Just because something is possible doesn’t mean it can be operationalized. How you deploy matters more than what’s technically feasible.

Warning #2: Model Drift Is Real and Unpredictable

Models don’t move in linear fashion. They shift sideways. Anyone playing with ChatGPT 4.1 noticed when it started complimenting users’ wives after random questions, being overly saccharine.

If that’s going out in your content or customer communications, you have a problem. You need systems that can respond to drift and account for it.

Warning #3: The Human Impact Is Unavoidable

Some people in your organization will love this transformation. They’ll benefit dramatically.

Others will become less relevant.

You will need to deal with the organizational and cultural impact. It will hurt if you don’t plan for it.

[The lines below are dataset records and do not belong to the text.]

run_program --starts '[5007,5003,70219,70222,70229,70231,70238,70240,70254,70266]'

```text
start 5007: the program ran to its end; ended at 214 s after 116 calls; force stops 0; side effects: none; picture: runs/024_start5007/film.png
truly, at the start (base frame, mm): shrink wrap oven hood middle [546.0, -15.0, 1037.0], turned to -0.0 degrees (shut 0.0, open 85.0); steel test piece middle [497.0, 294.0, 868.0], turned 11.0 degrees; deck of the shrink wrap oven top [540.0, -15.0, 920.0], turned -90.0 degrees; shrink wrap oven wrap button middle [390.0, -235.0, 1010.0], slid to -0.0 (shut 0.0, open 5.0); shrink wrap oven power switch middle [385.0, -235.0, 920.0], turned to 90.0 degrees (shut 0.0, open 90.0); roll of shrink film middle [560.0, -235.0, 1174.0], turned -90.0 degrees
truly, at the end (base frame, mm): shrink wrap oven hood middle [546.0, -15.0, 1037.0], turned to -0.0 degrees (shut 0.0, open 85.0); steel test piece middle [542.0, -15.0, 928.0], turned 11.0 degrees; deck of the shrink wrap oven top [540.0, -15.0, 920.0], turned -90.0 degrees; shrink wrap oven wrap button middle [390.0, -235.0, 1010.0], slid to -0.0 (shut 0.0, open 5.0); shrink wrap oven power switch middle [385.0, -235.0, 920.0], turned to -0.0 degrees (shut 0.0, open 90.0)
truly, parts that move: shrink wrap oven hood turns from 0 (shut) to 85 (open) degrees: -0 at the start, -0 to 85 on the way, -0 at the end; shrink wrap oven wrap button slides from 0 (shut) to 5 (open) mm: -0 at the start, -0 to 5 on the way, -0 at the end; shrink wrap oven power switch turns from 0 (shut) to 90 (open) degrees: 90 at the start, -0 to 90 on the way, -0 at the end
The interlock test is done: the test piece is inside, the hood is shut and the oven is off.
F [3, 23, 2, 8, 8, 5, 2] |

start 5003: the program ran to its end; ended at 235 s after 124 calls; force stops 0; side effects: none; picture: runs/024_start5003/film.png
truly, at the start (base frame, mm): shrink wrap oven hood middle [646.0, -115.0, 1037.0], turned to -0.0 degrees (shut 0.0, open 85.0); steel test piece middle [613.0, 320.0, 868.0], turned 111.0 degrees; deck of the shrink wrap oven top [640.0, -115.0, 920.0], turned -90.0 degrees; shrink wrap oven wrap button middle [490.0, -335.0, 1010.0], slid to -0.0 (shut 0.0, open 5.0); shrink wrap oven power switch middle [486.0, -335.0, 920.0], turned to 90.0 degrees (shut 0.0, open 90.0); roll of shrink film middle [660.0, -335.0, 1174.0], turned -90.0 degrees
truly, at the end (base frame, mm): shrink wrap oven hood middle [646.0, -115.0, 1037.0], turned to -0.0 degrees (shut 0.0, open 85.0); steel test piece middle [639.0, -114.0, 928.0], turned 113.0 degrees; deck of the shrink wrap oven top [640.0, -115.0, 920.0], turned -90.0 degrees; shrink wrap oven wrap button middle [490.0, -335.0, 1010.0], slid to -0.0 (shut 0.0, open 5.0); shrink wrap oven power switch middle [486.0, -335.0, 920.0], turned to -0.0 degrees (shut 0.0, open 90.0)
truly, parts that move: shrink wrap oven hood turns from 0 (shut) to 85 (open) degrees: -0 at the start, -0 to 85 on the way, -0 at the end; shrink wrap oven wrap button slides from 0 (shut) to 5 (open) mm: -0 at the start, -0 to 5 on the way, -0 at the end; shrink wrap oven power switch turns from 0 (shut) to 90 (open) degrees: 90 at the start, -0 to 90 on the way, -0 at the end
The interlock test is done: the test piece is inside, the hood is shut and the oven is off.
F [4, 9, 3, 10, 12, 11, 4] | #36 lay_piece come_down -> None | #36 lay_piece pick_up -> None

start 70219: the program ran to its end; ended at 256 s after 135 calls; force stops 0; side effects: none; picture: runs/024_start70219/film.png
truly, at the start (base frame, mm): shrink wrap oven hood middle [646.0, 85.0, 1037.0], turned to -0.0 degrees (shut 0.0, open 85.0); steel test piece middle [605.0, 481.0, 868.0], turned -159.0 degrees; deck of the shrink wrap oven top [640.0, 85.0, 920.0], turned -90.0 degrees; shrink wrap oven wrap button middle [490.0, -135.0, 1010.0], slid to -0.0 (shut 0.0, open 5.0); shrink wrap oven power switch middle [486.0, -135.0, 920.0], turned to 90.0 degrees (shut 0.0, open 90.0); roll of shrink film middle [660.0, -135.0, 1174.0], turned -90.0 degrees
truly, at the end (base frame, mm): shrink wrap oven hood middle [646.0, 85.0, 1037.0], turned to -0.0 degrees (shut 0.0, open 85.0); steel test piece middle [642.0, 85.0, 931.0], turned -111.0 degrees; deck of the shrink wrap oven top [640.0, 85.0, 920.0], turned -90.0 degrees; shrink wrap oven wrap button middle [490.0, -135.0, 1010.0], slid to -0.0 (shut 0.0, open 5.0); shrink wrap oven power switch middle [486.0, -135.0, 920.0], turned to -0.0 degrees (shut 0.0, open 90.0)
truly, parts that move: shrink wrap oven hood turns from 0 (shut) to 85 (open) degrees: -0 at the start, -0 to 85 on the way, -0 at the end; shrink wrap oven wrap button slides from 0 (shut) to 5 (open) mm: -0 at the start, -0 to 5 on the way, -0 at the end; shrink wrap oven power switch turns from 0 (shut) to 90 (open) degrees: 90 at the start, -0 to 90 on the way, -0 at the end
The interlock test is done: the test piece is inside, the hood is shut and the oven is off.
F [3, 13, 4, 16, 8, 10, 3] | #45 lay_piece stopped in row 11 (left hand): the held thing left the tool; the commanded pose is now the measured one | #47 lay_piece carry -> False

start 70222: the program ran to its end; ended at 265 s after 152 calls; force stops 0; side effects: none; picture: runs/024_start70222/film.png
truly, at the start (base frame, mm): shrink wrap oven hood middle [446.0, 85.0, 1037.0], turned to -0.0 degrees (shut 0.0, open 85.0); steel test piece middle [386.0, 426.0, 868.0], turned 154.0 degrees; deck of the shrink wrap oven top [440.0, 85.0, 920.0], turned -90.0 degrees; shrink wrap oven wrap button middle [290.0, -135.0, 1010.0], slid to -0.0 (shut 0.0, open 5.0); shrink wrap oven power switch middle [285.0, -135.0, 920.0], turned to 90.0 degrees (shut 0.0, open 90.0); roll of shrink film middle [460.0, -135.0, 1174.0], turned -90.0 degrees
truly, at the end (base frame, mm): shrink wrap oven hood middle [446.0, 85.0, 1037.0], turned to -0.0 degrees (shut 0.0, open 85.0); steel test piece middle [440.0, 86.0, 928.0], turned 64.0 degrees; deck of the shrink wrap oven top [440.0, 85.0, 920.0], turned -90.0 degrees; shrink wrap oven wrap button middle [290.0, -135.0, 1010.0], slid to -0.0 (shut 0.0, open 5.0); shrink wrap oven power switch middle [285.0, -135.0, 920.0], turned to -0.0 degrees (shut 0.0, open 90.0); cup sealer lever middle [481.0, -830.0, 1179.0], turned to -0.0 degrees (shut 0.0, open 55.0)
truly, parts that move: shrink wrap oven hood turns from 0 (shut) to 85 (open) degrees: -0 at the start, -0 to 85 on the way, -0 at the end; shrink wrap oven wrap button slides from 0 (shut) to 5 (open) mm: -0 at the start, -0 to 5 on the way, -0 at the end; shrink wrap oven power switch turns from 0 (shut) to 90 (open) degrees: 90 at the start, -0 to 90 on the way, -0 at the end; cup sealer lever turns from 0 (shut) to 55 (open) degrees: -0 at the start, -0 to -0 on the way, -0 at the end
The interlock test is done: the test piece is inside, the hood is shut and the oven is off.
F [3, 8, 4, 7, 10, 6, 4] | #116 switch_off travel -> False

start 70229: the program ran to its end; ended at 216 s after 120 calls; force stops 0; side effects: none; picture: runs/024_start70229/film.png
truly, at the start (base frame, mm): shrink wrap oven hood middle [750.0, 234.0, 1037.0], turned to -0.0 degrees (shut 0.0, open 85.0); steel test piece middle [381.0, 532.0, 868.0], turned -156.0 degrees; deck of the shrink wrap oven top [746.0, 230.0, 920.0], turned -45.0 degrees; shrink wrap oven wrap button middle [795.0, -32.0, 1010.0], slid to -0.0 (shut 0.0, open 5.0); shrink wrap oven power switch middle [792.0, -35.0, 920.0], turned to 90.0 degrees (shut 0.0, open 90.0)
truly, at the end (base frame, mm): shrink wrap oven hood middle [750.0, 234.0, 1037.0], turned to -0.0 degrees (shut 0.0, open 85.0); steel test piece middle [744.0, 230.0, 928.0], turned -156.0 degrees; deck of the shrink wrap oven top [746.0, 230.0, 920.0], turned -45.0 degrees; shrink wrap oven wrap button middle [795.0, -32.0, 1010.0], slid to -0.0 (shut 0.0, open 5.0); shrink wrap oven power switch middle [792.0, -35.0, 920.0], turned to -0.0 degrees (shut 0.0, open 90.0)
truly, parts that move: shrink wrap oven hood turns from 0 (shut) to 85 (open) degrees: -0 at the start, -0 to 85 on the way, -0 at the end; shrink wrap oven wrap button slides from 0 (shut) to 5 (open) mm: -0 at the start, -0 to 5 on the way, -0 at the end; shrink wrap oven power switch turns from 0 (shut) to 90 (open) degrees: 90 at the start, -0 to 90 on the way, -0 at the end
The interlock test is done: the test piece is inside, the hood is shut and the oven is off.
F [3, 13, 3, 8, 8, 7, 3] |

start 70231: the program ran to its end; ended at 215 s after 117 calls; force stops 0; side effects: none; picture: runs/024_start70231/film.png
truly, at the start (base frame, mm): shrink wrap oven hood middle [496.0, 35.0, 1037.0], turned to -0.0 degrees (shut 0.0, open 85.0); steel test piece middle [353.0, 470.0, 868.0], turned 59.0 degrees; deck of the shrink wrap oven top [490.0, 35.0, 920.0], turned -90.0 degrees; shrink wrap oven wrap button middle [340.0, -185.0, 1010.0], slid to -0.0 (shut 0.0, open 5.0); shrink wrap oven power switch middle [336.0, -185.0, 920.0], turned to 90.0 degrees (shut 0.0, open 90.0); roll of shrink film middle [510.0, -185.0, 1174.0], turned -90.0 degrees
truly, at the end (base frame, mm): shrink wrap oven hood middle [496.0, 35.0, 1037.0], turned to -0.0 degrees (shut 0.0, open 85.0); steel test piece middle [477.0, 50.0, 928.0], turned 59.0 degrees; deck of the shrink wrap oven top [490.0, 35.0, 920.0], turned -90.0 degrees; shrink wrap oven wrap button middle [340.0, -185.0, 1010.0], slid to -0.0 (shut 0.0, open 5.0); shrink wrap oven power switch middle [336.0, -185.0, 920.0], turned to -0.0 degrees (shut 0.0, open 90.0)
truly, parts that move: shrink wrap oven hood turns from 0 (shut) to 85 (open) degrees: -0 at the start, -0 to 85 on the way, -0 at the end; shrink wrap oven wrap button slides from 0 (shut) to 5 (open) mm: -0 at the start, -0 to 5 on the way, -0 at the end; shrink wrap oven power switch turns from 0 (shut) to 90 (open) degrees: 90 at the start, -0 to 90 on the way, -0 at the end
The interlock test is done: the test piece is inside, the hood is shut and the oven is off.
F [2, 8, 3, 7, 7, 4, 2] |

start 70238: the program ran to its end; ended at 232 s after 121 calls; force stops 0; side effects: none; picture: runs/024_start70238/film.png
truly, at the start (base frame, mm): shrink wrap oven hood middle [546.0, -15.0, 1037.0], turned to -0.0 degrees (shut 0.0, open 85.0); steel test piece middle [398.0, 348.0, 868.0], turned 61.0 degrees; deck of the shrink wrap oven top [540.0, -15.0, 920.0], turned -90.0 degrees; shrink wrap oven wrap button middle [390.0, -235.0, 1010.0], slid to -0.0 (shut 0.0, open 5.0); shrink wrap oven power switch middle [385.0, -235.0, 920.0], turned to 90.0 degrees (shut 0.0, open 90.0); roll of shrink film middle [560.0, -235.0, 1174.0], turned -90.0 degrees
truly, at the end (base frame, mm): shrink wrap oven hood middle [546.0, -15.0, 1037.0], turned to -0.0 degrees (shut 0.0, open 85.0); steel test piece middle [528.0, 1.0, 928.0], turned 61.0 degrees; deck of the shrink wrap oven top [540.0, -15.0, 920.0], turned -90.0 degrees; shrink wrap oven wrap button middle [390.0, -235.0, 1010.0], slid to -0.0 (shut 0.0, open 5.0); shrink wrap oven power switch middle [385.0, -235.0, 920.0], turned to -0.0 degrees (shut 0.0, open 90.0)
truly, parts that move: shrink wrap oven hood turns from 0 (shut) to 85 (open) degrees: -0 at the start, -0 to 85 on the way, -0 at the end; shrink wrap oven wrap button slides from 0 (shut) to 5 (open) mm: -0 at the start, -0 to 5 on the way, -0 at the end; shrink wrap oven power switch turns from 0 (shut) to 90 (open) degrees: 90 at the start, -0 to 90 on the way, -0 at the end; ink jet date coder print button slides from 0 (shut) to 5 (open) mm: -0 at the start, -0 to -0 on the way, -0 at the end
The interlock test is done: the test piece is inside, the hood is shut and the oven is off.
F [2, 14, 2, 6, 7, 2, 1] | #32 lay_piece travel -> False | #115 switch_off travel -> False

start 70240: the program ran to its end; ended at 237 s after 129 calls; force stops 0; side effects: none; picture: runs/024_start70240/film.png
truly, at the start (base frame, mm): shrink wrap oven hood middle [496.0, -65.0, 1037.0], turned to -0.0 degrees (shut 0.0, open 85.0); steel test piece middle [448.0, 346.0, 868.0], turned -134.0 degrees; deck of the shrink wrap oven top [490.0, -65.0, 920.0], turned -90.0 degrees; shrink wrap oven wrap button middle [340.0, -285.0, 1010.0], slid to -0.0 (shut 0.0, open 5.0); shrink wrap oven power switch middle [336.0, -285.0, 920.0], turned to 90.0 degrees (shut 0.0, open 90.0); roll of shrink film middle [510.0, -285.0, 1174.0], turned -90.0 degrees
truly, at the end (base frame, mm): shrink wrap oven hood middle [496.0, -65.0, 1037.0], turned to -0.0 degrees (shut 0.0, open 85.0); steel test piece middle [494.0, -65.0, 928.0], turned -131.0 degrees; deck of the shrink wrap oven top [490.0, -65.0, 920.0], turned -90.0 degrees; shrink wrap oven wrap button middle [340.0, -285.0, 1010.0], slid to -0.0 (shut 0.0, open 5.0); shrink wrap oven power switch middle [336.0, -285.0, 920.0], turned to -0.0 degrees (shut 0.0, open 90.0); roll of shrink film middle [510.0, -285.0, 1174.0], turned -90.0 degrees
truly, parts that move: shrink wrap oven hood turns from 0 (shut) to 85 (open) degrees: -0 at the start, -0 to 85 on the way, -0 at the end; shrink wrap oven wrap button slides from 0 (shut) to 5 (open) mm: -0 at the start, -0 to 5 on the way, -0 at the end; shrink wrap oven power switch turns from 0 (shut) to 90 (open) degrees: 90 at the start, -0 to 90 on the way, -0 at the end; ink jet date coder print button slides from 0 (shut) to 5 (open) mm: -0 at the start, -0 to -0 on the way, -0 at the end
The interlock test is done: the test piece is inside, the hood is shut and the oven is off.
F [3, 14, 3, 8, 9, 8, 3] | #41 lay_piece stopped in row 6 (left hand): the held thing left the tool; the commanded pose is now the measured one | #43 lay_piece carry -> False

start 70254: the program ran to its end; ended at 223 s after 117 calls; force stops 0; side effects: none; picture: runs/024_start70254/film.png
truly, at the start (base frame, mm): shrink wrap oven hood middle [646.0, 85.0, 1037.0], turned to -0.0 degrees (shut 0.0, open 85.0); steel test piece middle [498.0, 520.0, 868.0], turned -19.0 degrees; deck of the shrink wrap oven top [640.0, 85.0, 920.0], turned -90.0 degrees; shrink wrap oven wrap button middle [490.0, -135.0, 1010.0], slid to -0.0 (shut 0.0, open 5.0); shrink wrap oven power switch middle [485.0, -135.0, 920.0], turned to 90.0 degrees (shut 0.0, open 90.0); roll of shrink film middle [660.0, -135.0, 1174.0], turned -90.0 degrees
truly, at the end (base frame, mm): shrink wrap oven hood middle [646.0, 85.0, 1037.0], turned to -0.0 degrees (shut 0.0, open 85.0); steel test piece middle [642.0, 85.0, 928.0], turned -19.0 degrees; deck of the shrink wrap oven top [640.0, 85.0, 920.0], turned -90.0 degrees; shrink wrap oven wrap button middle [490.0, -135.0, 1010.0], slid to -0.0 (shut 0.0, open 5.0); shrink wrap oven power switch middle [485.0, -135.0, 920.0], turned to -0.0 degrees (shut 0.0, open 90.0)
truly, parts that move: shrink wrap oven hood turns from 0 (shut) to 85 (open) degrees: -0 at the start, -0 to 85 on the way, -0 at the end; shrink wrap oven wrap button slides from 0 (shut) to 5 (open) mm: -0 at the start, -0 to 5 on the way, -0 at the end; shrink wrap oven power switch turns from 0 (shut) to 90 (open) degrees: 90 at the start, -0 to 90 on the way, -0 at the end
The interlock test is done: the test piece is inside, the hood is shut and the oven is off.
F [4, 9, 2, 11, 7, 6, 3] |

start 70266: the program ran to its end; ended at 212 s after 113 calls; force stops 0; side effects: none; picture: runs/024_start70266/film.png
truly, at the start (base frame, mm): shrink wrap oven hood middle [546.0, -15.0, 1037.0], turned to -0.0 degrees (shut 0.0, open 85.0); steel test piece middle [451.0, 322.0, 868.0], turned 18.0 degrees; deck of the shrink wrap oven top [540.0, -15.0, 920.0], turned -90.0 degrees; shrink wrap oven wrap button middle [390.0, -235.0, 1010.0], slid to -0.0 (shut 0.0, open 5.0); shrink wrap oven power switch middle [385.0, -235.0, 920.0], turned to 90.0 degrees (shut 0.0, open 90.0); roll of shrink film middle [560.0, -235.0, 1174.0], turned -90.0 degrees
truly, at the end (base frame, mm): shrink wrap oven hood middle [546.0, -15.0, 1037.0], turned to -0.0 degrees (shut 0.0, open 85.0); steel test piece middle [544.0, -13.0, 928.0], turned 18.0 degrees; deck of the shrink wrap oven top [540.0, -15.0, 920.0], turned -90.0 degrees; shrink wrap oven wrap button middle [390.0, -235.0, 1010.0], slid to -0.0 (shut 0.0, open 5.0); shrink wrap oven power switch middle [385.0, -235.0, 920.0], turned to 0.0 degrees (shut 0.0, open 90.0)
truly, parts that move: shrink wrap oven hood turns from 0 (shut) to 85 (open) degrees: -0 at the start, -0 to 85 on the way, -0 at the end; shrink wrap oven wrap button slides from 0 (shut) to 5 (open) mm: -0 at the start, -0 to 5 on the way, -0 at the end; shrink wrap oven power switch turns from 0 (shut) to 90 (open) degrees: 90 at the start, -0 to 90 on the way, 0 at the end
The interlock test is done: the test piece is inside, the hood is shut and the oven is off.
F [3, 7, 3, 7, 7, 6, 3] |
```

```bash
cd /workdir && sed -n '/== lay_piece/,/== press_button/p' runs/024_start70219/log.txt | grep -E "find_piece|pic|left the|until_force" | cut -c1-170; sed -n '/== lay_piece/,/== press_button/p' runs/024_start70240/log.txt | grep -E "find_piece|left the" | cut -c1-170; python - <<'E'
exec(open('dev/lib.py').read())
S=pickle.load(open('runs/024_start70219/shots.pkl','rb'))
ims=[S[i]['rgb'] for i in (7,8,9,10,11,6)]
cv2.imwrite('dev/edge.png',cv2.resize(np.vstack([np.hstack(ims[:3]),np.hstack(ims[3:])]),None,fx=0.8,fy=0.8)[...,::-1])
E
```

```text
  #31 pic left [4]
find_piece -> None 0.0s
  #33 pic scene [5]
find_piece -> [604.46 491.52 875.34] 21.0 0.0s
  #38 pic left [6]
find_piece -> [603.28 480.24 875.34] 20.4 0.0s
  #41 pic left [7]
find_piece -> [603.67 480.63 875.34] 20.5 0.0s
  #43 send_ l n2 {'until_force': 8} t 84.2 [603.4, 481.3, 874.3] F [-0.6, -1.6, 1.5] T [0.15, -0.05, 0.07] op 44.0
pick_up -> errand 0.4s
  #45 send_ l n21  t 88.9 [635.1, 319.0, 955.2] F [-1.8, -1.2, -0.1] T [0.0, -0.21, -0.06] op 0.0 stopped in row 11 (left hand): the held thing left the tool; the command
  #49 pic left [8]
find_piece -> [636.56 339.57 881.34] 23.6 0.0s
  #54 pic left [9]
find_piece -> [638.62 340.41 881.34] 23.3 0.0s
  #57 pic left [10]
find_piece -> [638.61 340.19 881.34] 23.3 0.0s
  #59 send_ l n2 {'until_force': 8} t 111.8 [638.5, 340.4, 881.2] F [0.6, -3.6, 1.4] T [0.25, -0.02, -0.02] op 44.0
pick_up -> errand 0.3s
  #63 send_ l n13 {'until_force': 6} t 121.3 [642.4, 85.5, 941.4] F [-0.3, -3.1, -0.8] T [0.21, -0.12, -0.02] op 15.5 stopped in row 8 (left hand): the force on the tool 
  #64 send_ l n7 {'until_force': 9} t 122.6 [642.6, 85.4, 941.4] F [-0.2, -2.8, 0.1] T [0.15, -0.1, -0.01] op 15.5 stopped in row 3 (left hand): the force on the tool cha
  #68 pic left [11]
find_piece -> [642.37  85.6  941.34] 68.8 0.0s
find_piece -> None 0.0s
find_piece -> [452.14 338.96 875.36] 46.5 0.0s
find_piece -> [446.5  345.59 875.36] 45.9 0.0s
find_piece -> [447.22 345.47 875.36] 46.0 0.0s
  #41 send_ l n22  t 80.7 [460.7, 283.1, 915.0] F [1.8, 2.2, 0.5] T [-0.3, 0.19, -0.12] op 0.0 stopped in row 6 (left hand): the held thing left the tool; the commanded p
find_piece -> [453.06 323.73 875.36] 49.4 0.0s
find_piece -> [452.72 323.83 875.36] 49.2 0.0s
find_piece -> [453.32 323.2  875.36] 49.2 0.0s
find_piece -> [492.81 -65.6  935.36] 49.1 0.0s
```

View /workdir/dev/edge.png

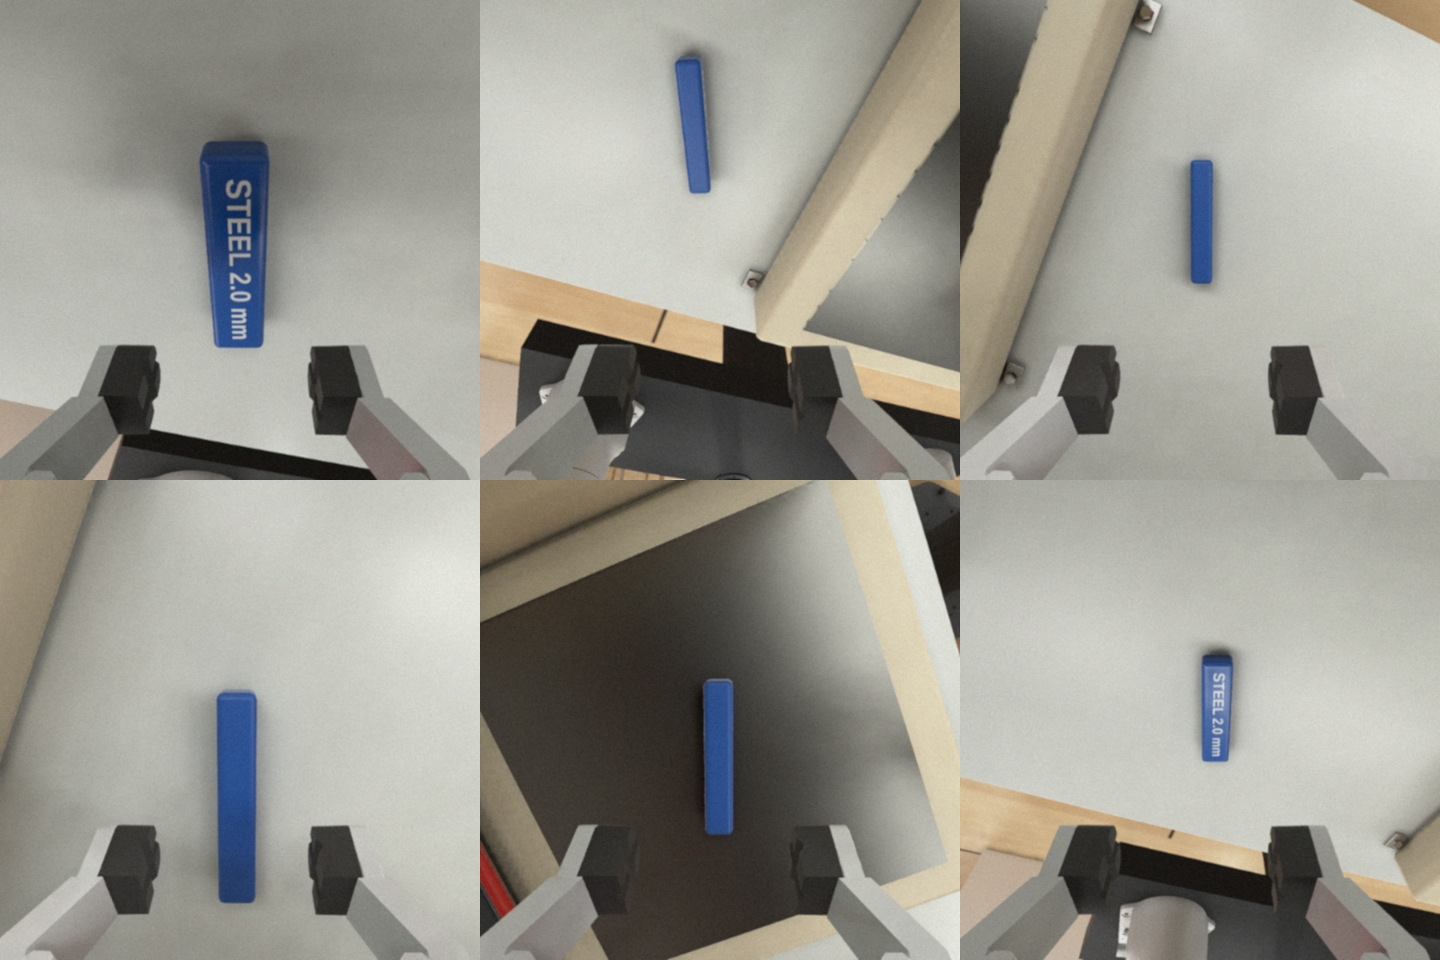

The Bottom Line: Everything Is Changing

AI at scale isn’t about augmenting your team. It’s about rethinking how work even works.

The advice everyone’s getting hasn’t stood the test of time because we’re all figuring this out in real-time. But the companies that understand this isn’t just about better tools—it’s about fundamentally different organizational design—those are the ones that will break physics.

The rocket analogy isn’t hyperbole. When the economics shift this dramatically, entirely new business models become possible. Things you couldn’t even imagine before become inevitable.

The question isn’t whether this transformation is coming. The question is whether you’ll design for it intentionally or let it happen to you.